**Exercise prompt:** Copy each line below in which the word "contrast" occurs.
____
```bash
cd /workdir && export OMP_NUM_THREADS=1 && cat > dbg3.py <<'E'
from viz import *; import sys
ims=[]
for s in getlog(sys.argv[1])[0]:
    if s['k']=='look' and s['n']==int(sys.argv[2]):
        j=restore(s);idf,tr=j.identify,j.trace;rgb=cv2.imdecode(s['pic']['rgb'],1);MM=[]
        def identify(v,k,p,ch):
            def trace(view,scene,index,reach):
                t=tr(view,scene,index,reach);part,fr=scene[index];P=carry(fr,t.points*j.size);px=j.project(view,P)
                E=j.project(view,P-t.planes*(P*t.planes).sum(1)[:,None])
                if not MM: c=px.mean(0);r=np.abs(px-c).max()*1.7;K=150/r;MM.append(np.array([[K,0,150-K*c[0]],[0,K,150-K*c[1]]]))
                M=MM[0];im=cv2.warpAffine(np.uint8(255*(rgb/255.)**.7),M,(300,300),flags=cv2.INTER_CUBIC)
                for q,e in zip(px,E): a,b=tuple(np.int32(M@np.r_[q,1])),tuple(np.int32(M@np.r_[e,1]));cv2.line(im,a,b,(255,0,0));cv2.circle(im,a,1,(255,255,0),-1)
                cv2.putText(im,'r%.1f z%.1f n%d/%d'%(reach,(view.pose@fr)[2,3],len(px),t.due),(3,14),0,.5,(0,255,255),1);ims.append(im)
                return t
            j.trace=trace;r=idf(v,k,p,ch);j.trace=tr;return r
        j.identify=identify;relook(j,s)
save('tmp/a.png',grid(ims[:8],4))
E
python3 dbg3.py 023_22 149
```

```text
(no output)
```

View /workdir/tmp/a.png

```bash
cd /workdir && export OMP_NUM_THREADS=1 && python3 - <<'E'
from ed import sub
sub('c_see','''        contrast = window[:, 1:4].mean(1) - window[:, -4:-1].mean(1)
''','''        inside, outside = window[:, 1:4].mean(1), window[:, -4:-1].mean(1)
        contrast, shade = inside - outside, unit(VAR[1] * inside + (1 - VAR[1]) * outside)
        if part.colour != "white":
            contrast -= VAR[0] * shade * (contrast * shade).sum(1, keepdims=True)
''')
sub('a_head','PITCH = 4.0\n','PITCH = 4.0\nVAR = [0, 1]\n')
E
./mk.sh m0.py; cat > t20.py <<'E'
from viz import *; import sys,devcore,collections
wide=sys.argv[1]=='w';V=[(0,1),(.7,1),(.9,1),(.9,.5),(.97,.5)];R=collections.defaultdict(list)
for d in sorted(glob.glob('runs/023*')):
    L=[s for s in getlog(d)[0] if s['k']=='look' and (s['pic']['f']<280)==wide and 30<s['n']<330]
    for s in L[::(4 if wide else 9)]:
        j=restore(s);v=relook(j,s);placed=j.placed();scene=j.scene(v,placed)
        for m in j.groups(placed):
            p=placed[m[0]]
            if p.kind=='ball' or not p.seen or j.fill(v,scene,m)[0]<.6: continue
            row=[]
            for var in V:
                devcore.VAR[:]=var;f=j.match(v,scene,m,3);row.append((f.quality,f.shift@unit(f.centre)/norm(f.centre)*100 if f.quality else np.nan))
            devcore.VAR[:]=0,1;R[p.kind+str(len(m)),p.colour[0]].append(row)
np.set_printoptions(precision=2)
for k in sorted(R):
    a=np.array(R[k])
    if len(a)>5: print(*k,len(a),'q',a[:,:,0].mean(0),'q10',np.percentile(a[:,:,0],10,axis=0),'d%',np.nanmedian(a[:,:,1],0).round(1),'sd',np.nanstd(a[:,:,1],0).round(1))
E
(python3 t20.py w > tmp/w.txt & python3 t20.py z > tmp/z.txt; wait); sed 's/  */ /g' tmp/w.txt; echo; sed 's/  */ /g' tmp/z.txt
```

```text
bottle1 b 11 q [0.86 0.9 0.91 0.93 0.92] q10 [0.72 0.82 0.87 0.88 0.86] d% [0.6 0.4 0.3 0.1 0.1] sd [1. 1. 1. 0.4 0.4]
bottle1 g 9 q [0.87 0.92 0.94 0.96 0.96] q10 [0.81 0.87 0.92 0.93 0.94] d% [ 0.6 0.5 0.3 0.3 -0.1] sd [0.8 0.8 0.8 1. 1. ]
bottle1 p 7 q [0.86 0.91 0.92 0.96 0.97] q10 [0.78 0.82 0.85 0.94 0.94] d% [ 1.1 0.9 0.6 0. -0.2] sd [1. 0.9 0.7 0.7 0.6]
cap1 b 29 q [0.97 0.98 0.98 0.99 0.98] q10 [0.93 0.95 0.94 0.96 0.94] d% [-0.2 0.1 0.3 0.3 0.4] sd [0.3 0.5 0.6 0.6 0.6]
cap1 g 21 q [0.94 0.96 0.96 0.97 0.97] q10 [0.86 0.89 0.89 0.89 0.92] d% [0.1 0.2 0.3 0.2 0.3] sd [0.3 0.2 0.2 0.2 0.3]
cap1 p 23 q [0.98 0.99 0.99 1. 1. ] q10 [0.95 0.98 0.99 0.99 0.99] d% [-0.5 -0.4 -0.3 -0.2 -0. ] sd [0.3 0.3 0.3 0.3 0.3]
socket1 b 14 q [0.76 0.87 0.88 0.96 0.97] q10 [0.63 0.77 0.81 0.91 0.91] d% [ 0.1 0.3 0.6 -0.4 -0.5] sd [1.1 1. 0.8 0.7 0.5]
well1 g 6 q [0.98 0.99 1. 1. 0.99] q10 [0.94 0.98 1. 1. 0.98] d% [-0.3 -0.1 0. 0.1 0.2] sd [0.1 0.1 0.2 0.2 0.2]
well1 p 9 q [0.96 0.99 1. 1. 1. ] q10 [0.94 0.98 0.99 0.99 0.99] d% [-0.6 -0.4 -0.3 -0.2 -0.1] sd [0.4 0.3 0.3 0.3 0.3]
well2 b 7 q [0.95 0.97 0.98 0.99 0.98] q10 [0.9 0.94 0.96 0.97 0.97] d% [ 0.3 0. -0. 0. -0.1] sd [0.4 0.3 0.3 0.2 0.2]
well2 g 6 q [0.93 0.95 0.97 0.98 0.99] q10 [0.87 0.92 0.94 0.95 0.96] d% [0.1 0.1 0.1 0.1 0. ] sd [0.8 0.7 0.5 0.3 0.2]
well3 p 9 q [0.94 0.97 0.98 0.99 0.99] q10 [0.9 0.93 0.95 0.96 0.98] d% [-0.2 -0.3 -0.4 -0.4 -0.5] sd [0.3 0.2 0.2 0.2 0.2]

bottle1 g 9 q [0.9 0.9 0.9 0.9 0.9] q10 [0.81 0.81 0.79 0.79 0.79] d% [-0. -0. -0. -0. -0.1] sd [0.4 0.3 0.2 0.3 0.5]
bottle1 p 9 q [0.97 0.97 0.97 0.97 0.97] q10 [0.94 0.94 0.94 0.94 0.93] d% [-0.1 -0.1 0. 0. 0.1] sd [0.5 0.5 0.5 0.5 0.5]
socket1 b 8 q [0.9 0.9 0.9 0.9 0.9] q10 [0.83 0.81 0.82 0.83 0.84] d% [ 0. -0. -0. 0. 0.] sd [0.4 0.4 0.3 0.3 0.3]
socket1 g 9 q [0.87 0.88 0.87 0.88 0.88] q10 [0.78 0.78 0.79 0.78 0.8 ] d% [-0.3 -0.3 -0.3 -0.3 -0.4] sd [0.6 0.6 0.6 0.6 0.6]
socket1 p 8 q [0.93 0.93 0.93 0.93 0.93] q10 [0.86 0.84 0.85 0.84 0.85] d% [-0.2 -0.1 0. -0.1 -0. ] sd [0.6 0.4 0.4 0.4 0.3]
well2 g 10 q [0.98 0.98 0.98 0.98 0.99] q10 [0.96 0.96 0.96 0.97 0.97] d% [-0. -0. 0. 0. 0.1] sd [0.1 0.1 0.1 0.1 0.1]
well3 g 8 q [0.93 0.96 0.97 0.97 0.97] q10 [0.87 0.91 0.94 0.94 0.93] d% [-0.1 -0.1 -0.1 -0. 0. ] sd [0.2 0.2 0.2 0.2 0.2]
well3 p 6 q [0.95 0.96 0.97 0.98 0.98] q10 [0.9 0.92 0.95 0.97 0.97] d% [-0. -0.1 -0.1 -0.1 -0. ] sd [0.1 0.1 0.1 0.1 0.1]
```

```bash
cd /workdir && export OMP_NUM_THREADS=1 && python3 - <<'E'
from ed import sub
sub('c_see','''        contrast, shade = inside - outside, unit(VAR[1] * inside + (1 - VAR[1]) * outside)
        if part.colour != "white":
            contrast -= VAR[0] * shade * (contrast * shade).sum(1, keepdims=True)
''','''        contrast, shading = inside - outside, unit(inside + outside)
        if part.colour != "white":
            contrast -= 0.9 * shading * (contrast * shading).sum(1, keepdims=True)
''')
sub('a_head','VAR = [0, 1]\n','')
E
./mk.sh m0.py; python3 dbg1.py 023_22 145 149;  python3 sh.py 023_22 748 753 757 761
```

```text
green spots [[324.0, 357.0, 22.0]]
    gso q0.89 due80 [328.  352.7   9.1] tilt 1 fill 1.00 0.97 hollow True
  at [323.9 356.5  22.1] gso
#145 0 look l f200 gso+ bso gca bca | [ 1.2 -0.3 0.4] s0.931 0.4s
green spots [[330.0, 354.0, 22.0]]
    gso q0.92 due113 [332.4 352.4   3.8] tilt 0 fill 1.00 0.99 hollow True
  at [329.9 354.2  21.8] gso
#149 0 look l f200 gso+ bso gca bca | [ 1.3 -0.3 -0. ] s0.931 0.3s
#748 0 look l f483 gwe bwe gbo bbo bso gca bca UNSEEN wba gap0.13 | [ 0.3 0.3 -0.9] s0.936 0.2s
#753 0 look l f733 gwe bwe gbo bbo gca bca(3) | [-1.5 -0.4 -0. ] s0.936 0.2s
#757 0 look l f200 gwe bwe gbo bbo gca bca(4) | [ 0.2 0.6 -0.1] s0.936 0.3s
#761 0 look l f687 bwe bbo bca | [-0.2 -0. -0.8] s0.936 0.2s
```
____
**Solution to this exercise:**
sub('c_see','''        contrast = window[:, 1:4].mean(1) - window[:, -4:-1].mean(1)
        contrast, shade = inside - outside, unit(VAR[1] * inside + (1 - VAR[1]) * outside)
            contrast -= VAR[0] * shade * (contrast * shade).sum(1, keepdims=True)
sub('c_see','''        contrast, shade = inside - outside, unit(VAR[1] * inside + (1 - VAR[1]) * outside)
            contrast -= VAR[0] * shade * (contrast * shade).sum(1, keepdims=True)
''','''        contrast, shading = inside - outside, unit(inside + outside)
            contrast -= 0.9 * shading * (contrast * shading).sum(1, keepdims=True)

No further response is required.